Ecosystem
Contents
Ecosystem¶
There are a number of open source projects that extend the Dask interface and provide different mechanisms for deploying Dask clusters. This is likely an incomplete list so if you spot something missing - please suggest a fix!
Building on Dask¶
Many packages include built-in support for Dask collections or wrap Dask collections internally to enable parallelization.
Array¶
xarray: Wraps Dask Array, offering the same scalability, but with axis labels which add convenience when dealing with complex datasets.
cupy: Part of the Rapids project, GPU-enabled arrays can be used as the blocks of Dask Arrays. See the section GPUs for more information.
sparse: Implements sparse arrays of arbitrary dimension on top of
numpy
andscipy.sparse
.pint: Allows arithmetic operations between them and conversions from and to different units.
DataFrame¶
cudf: Part of the Rapids project, implements GPU-enabled dataframes which can be used as partitions in Dask Dataframes.
dask-geopandas: Early-stage subproject of geopandas, enabling parallelization of geopandas dataframes.
SQL¶
blazingSQL: Part of the Rapids project, implements SQL queries using
cuDF
and Dask, for execution on CUDA/GPU-enabled hardware, including referencing externally-stored data.dask-sql: Adds a SQL query layer on top of Dask. The API matches blazingSQL but it uses CPU instead of GPU. It still under development and not ready for a production use-case.
fugue-sql: Adds an abstract layer that makes code portable between across differing computing frameworks such as Pandas, Spark and Dask.
Machine Learning¶
dask-ml: Implements distributed versions of common machine learning algorithms.
scikit-learn: Provide ‘dask’ to the joblib backend to parallelize scikit-learn algorithms with dask as the processor.
xgboost: Powerful and popular library for gradient boosted trees; includes native support for distributed training using dask.
lightgbm: Similar to XGBoost; lightgmb also natively supplies native distributed training for decision trees.
Deploying Dask¶
There are many different implementations of the Dask distributed cluster.

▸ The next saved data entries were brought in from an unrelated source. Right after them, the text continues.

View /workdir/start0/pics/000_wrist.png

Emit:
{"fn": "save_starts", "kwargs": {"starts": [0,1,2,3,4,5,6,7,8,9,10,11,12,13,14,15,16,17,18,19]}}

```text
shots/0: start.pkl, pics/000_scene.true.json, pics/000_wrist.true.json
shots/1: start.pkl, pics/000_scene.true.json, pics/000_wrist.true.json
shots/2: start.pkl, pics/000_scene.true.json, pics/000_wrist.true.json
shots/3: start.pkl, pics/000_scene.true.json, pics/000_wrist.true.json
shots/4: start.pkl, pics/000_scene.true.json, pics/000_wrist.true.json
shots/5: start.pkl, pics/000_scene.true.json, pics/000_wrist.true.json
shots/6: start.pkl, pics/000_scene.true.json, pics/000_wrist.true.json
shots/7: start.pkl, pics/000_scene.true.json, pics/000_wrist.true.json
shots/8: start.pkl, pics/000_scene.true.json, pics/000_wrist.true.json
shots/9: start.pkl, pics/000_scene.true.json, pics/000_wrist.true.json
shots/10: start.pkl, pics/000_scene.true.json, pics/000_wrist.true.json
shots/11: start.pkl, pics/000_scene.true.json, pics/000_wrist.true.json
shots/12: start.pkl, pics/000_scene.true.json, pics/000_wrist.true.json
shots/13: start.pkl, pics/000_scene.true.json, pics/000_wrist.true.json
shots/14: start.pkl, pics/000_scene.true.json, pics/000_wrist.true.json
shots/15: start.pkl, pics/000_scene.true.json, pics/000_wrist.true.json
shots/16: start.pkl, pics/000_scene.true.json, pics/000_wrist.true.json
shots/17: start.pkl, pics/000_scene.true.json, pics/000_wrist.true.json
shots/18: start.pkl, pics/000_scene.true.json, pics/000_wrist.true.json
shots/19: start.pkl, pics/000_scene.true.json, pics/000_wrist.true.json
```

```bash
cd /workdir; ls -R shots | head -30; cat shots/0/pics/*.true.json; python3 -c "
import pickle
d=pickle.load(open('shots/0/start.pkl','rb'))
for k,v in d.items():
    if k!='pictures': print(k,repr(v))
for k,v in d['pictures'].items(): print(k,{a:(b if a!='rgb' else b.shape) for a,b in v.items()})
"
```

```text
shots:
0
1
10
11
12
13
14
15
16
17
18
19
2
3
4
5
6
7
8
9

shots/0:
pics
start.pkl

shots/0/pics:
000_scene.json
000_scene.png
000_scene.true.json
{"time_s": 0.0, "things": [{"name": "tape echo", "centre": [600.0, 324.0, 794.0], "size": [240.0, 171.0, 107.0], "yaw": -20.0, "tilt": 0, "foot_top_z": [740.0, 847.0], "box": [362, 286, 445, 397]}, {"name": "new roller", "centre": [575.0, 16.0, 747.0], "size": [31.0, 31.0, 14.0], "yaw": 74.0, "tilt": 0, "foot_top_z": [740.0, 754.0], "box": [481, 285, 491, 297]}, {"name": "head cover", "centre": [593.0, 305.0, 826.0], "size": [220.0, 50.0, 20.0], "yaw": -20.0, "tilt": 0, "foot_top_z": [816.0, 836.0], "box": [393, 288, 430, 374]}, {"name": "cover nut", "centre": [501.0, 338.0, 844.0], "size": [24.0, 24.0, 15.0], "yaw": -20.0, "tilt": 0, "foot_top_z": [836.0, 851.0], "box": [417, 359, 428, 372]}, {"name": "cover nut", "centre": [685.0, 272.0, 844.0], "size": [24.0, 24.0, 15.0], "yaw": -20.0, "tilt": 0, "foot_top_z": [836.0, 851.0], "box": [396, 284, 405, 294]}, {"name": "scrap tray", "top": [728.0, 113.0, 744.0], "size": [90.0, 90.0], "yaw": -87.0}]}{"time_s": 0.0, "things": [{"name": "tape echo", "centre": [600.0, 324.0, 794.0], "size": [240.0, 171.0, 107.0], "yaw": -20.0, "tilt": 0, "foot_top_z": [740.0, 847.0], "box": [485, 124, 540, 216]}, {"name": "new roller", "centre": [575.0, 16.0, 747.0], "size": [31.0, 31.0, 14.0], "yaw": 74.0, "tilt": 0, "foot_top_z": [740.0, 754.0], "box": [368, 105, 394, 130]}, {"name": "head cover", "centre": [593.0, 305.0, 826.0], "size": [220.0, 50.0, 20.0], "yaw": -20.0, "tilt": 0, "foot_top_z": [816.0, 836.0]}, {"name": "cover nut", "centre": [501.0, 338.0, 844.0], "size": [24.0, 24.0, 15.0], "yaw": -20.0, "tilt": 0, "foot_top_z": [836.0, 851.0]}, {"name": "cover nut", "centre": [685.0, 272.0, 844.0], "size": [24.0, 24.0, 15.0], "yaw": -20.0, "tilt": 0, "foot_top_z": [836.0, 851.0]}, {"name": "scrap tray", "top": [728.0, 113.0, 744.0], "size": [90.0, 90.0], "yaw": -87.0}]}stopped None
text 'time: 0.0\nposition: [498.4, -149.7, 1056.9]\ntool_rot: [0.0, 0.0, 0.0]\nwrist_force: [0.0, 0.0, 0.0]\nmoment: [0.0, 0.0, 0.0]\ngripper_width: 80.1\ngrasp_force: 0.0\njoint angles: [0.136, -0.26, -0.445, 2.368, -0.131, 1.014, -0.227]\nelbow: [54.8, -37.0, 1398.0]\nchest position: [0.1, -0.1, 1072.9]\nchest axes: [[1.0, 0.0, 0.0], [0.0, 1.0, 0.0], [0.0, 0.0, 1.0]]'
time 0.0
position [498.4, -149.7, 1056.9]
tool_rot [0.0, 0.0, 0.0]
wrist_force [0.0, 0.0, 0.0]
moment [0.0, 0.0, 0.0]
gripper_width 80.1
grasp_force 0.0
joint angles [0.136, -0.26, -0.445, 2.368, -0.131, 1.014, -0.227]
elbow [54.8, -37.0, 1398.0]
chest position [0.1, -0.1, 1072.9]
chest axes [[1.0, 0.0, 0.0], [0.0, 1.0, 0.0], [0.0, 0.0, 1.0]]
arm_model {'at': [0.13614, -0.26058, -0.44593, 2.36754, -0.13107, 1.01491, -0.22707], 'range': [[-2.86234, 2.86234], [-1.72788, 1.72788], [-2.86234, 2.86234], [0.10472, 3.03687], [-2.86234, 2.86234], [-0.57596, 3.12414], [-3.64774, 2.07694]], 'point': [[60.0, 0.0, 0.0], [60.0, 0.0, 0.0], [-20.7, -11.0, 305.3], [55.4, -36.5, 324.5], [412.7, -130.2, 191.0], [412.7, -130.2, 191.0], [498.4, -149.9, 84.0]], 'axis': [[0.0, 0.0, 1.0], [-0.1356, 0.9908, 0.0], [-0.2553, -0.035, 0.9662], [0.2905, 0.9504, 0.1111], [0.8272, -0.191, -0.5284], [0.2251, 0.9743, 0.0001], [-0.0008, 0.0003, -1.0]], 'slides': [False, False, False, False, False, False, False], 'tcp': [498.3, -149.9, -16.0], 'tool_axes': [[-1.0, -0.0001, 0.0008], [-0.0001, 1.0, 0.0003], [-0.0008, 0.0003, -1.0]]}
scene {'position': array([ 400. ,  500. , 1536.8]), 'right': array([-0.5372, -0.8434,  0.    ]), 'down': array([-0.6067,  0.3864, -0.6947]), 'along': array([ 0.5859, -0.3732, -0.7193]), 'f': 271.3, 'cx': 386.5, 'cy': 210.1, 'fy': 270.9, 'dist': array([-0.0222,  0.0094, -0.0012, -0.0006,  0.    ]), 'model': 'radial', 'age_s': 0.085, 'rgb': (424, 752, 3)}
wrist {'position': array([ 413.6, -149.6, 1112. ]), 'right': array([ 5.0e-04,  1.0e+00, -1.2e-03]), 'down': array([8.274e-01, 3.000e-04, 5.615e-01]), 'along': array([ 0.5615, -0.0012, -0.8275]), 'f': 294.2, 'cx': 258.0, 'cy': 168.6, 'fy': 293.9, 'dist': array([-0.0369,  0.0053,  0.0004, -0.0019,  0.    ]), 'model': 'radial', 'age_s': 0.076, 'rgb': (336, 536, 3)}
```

dask-jobqueue: Deploy Dask on job queuing systems like PBS, Slurm, MOAB, SGE, LSF, and HTCondor.
dask-kubernetes: Deploy Dask workers on Kubernetes from within a Python script or interactive session.
dask-helm: Deploy Dask and (optionally) Jupyter or JupyterHub on Kubernetes easily using Helm.
dask-yarn / Hadoop: Deploy Dask on YARN clusters, such as are found in traditional Hadoop installations.
dask-cloudprovider: Deploy Dask on various cloud platforms such as AWS, Azure, and GCP leveraging cloud native APIs.
dask-gateway: Secure, multi-tenant server for managing Dask clusters. Launch and use Dask clusters in a shared, centrally managed cluster environment, without requiring users to have direct access to the underlying cluster backend.
dask-cuda: Construct a Dask cluster which resembles
LocalCluster
and is specifically optimized for GPUs.